Industrial animal agriculture will collapse eventually–proving its unsustainability even while it continues to insist on the flimsy illusion that it can “feed the world.” But in the meantime, it still needs human recruits to serve as worker bees. That’s how pig wrestling, sheep dressing, and other such absurdities figure into this. Because what are these light-hearted, fun scrambles and dressing events but a breeding ground for the bullies who’ll carry on the tradition?

Your “fun” ends where my body begins–unless you’re livestock

Judging from the number of recent hits at the Other Nations pig wrestling page, there’s a whole lotta squealin’ goin’ on the world over. That, or word’s out about how those crazy Americans like to get down at their summer galas of animal abuse otherwise known as county fairs, 4-H fairs, and rodeos. Recently, website visitors from as close as Canada and as far as Sri Lanka and Mauritius have accessed the page, while on the home front, folks from all four corners of the U.S. and states in-between have visited. In all honesty, the website doesn’t get much traffic, but fully 55-65% of recent hits have landed at pig wrestling. It’s summer again in America.
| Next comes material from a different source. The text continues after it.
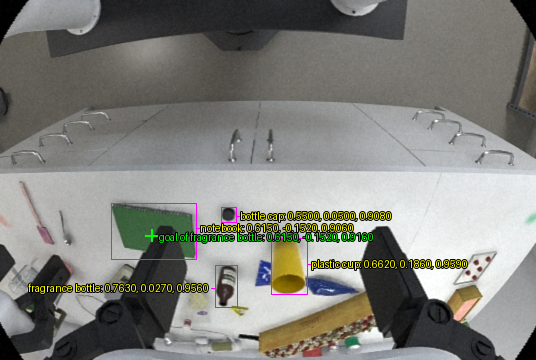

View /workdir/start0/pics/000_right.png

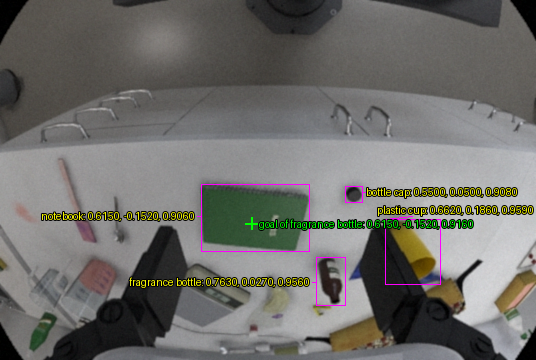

Look, I know what you’re thinking: OK, pig wrestling is one thing…but what about sheep dressing? Where does that fit into the panoply of nonhuman animal use and abuse? And…what the heck is it, anyhow?

Three girls, ages 10 and 11, were teamed up. According to one contestant,

That brings me to another ad the local paper recently ran–for the Ronan (MT) Pioneer Days (Facebook). What caught my eye was the Kiddie Slicker Rodeo with “events not limited to” kids’ sheep riding (often more muscularly called mutton bustin’), kids’ sheep dressing (photo), calf cash race, chicken scramble (photo), pig scramble (photo), and calf dressing. Now, take a moment to catch your breath upon contemplating how those events will play out and the gamut of emotions–from garden variety fear to panic to terror–these docile, domesticated animals will experience as they’re chased and manhandled by screaming mobs of children vying for glory. (Click here for a picture from a previous year that looks, for all the world, like a calf being assaulted. Not sure what the event is as the photo’s cutline doesn’t match the picture, but it’s likely the calf cash race.)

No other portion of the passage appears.